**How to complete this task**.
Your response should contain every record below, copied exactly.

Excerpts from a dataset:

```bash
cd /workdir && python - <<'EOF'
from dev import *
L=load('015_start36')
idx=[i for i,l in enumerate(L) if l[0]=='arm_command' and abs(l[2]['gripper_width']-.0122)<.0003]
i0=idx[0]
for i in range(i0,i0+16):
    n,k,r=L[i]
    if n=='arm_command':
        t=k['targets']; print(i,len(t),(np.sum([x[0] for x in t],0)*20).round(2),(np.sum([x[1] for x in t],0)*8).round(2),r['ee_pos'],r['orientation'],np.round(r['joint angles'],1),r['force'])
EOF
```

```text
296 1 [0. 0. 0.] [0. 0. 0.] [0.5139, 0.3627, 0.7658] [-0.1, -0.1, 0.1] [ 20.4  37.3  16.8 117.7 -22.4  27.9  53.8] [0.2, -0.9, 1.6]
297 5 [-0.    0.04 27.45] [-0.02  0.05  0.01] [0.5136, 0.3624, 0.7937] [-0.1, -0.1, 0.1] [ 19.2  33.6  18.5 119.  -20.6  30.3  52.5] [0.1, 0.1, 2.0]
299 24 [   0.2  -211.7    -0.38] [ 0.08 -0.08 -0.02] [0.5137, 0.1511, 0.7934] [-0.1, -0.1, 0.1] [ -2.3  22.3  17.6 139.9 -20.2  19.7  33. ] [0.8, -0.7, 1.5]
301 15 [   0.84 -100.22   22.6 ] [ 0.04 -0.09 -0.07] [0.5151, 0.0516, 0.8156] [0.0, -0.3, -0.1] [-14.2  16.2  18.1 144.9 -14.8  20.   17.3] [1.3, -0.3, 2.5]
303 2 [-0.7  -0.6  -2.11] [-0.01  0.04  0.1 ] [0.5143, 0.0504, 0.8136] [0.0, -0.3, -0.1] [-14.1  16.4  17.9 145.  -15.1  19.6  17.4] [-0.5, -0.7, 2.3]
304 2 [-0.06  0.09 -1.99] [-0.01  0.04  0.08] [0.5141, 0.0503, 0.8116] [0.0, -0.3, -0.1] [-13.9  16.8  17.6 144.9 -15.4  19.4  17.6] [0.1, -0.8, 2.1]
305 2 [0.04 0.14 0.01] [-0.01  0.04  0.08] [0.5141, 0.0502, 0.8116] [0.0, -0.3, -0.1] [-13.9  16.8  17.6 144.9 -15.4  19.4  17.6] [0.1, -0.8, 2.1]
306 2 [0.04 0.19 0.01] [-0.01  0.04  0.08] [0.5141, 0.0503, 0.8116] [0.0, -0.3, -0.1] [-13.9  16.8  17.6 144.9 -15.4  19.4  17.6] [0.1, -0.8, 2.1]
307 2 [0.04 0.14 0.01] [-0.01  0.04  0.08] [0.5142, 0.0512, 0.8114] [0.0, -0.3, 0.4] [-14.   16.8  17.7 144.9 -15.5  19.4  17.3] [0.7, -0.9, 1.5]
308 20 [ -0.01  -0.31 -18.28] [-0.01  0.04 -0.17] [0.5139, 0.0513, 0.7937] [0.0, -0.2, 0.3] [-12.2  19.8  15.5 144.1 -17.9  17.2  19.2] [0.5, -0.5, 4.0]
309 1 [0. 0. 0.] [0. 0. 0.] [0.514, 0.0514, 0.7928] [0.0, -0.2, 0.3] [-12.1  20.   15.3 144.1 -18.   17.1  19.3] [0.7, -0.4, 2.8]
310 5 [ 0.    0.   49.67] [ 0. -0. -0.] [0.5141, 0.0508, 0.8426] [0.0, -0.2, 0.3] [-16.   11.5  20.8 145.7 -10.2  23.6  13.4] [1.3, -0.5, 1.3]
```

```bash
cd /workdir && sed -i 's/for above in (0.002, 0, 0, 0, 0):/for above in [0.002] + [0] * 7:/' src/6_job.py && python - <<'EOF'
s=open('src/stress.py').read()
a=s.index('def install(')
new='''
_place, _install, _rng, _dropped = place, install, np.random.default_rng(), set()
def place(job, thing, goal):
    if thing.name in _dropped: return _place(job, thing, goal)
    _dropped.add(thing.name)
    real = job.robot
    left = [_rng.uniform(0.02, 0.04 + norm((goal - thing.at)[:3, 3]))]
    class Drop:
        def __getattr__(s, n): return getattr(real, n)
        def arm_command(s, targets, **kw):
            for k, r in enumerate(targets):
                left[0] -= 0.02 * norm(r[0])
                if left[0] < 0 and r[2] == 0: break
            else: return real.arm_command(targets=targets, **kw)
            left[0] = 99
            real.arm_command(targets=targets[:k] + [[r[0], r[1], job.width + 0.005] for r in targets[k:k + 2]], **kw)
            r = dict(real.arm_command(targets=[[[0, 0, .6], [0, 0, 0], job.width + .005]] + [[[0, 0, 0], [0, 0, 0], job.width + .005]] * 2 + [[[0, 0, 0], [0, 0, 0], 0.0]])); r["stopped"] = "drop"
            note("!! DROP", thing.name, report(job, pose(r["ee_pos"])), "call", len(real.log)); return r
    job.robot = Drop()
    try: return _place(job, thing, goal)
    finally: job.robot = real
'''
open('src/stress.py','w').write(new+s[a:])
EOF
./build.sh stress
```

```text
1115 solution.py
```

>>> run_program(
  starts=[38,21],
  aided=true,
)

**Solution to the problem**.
```bash
cd /workdir && python - <<'EOF'
from dev import *
L=load('015_start36')
idx=[i for i,l in enumerate(L) if l[0]=='arm_command' and abs(l[2]['gripper_width']-.0122)<.0003]
i0=idx[0]
for i in range(i0,i0+16):
    n,k,r=L[i]
    if n=='arm_command':
        t=k['targets']; print(i,len(t),(np.sum([x[0] for x in t],0)*20).round(2),(np.sum([x[1] for x in t],0)*8).round(2),r['ee_pos'],r['orientation'],np.round(r['joint angles'],1),r['force'])
EOF
```

```text
296 1 [0. 0. 0.] [0. 0. 0.] [0.5139, 0.3627, 0.7658] [-0.1, -0.1, 0.1] [ 20.4  37.3  16.8 117.7 -22.4  27.9  53.8] [0.2, -0.9, 1.6]
297 5 [-0.    0.04 27.45] [-0.02  0.05  0.01] [0.5136, 0.3624, 0.7937] [-0.1, -0.1, 0.1] [ 19.2  33.6  18.5 119.  -20.6  30.3  52.5] [0.1, 0.1, 2.0]
299 24 [   0.2  -211.7    -0.38] [ 0.08 -0.08 -0.02] [0.5137, 0.1511, 0.7934] [-0.1, -0.1, 0.1] [ -2.3  22.3  17.6 139.9 -20.2  19.7  33. ] [0.8, -0.7, 1.5]
301 15 [   0.84 -100.22   22.6 ] [ 0.04 -0.09 -0.07] [0.5151, 0.0516, 0.8156] [0.0, -0.3, -0.1] [-14.2  16.2  18.1 144.9 -14.8  20.   17.3] [1.3, -0.3, 2.5]
303 2 [-0.7  -0.6  -2.11] [-0.01  0.04  0.1 ] [0.5143, 0.0504, 0.8136] [0.0, -0.3, -0.1] [-14.1  16.4  17.9 145.  -15.1  19.6  17.4] [-0.5, -0.7, 2.3]
304 2 [-0.06  0.09 -1.99] [-0.01  0.04  0.08] [0.5141, 0.0503, 0.8116] [0.0, -0.3, -0.1] [-13.9  16.8  17.6 144.9 -15.4  19.4  17.6] [0.1, -0.8, 2.1]
305 2 [0.04 0.14 0.01] [-0.01  0.04  0.08] [0.5141, 0.0502, 0.8116] [0.0, -0.3, -0.1] [-13.9  16.8  17.6 144.9 -15.4  19.4  17.6] [0.1, -0.8, 2.1]
306 2 [0.04 0.19 0.01] [-0.01  0.04  0.08] [0.5141, 0.0503, 0.8116] [0.0, -0.3, -0.1] [-13.9  16.8  17.6 144.9 -15.4  19.4  17.6] [0.1, -0.8, 2.1]
307 2 [0.04 0.14 0.01] [-0.01  0.04  0.08] [0.5142, 0.0512, 0.8114] [0.0, -0.3, 0.4] [-14.   16.8  17.7 144.9 -15.5  19.4  17.3] [0.7, -0.9, 1.5]
308 20 [ -0.01  -0.31 -18.28] [-0.01  0.04 -0.17] [0.5139, 0.0513, 0.7937] [0.0, -0.2, 0.3] [-12.2  19.8  15.5 144.1 -17.9  17.2  19.2] [0.5, -0.5, 4.0]
309 1 [0. 0. 0.] [0. 0. 0.] [0.514, 0.0514, 0.7928] [0.0, -0.2, 0.3] [-12.1  20.   15.3 144.1 -18.   17.1  19.3] [0.7, -0.4, 2.8]
310 5 [ 0.    0.   49.67] [ 0. -0. -0.] [0.5141, 0.0508, 0.8426] [0.0, -0.2, 0.3] [-16.   11.5  20.8 145.7 -10.2  23.6  13.4] [1.3, -0.5, 1.3]
```

```bash
cd /workdir && sed -i 's/for above in (0.002, 0, 0, 0, 0):/for above in [0.002] + [0] * 7:/' src/6_job.py && python - <<'EOF'
s=open('src/stress.py').read()
a=s.index('def install(')
new='''
_place, _install, _rng, _dropped = place, install, np.random.default_rng(), set()
def place(job, thing, goal):
    if thing.name in _dropped: return _place(job, thing, goal)
    _dropped.add(thing.name)
    real = job.robot
    left = [_rng.uniform(0.02, 0.04 + norm((goal - thing.at)[:3, 3]))]
    class Drop:
        def __getattr__(s, n): return getattr(real, n)
        def arm_command(s, targets, **kw):
            for k, r in enumerate(targets):
                left[0] -= 0.02 * norm(r[0])
                if left[0] < 0 and r[2] == 0: break
            else: return real.arm_command(targets=targets, **kw)
            left[0] = 99
            real.arm_command(targets=targets[:k] + [[r[0], r[1], job.width + 0.005] for r in targets[k:k + 2]], **kw)
            r = dict(real.arm_command(targets=[[[0, 0, .6], [0, 0, 0], job.width + .005]] + [[[0, 0, 0], [0, 0, 0], job.width + .005]] * 2 + [[[0, 0, 0], [0, 0, 0], 0.0]])); r["stopped"] = "drop"
            note("!! DROP", thing.name, report(job, pose(r["ee_pos"])), "call", len(real.log)); return r
    job.robot = Drop()
    try: return _place(job, thing, goal)
    finally: job.robot = real
'''
open('src/stress.py','w').write(new+s[a:])
EOF
./build.sh stress
```

```text
1115 solution.py
```

>>> run_program(
  starts=[38,21],
  aided=true,
)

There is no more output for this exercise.